The 57th Venice Art Biennale will take place from 13 May 2017 to 26 November 2017.

The artist Miķelis Fišers (1970) has been creating his system of esoteric characters as a synthesis of opposites since the mid-1990s. It is with these characters that he has become a powerful social voice in Latvian contemporary art. In 2015 Fišers received the Purvītis Prize – Latvia’s highest award in the visual arts – for his solo show “Netaisnība” (“Unfairness”). Fišers’ works can be found in the Latvian National Museum of Art, the Kiasma museum of contemporary art in Finland, in the collection of the Latvian Museum of Contemporary art (currently under construction), and in the holdings of Latvia’s Ministry of Culture.

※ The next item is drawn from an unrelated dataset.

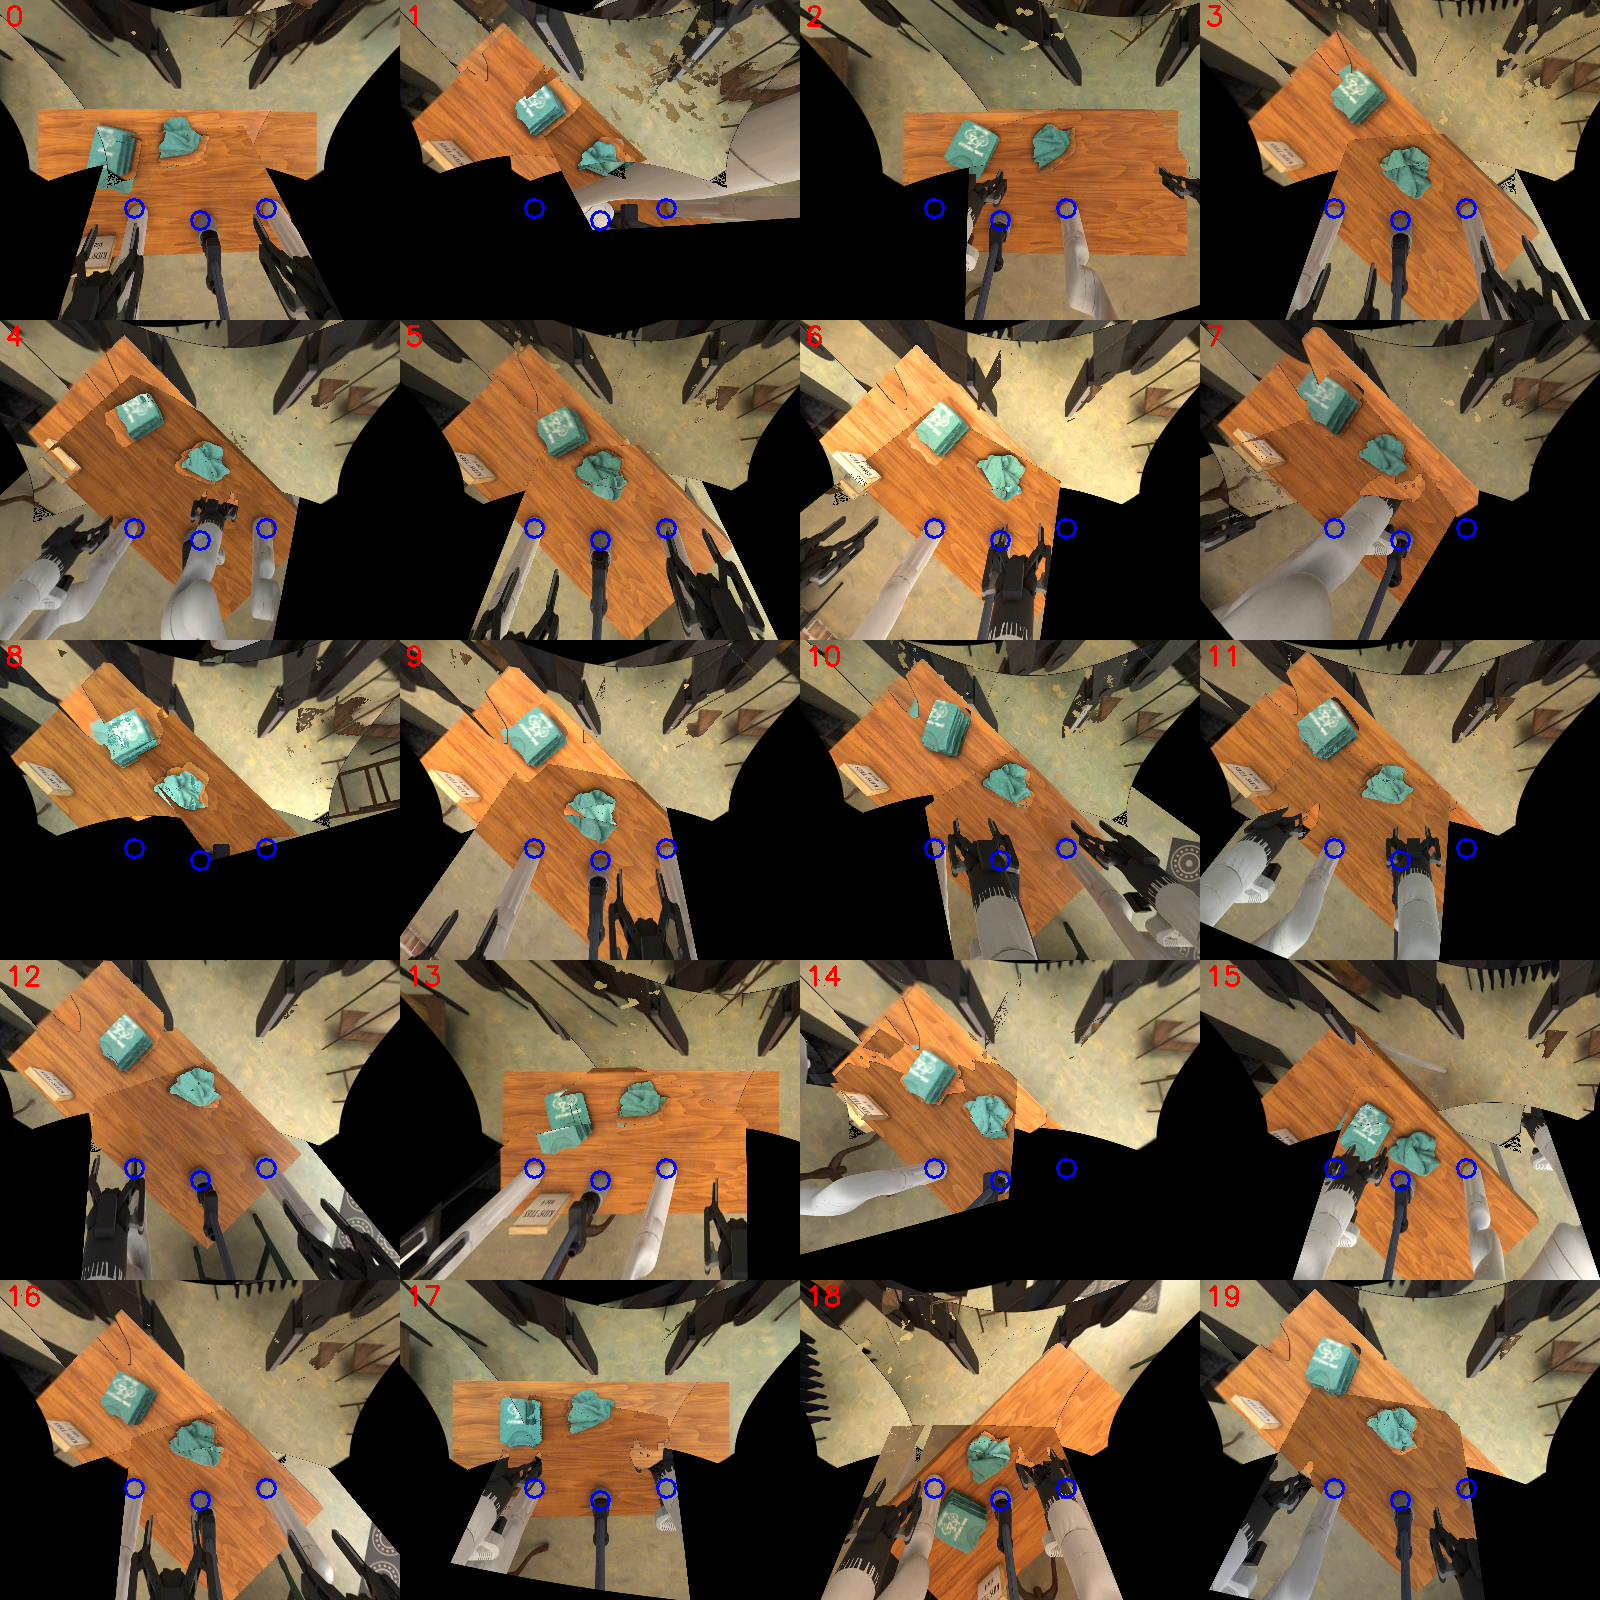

As for previous Biennales, the ABLV Charitable Foundation is the main supporter of the Latvian pavilion at the 2017 Venice Art Biennale.

Curator of the Latvian pavilion: Inga Šteimane
Commissar of the Latvian pavilion: Daiga Rudzāte
Producer: the Cultural Project Agency INDIE

The Cultural Project Agency INDIE was established in 2007. To date, its largest projects in the field of the visual arts are: the highest and most prestigious visual arts award in Latvia, the Purvītis Prize (in cooperation with the Latvian National Museum of Art, and SIA “Alfor”, patron of the Purvītis Prize); Latvia’s exposition at the 54th Venice Art Biennale, “Mākslīgais miers (Laikmetīgā ainava)” / “Artificial Peace (The Contemporary Landscape)” (2011), by Kristaps Ģelzis; the exhibition “Ornamentalism. The Purvītis Prize. Latvian Contemporary Art”, which was organized as part of the program for diplomacy and culture during Latvia’s presidency of the Council of the EU, and which was selected as a participant in the official Satellite Program of the 56th Venice Art Biennale (2015).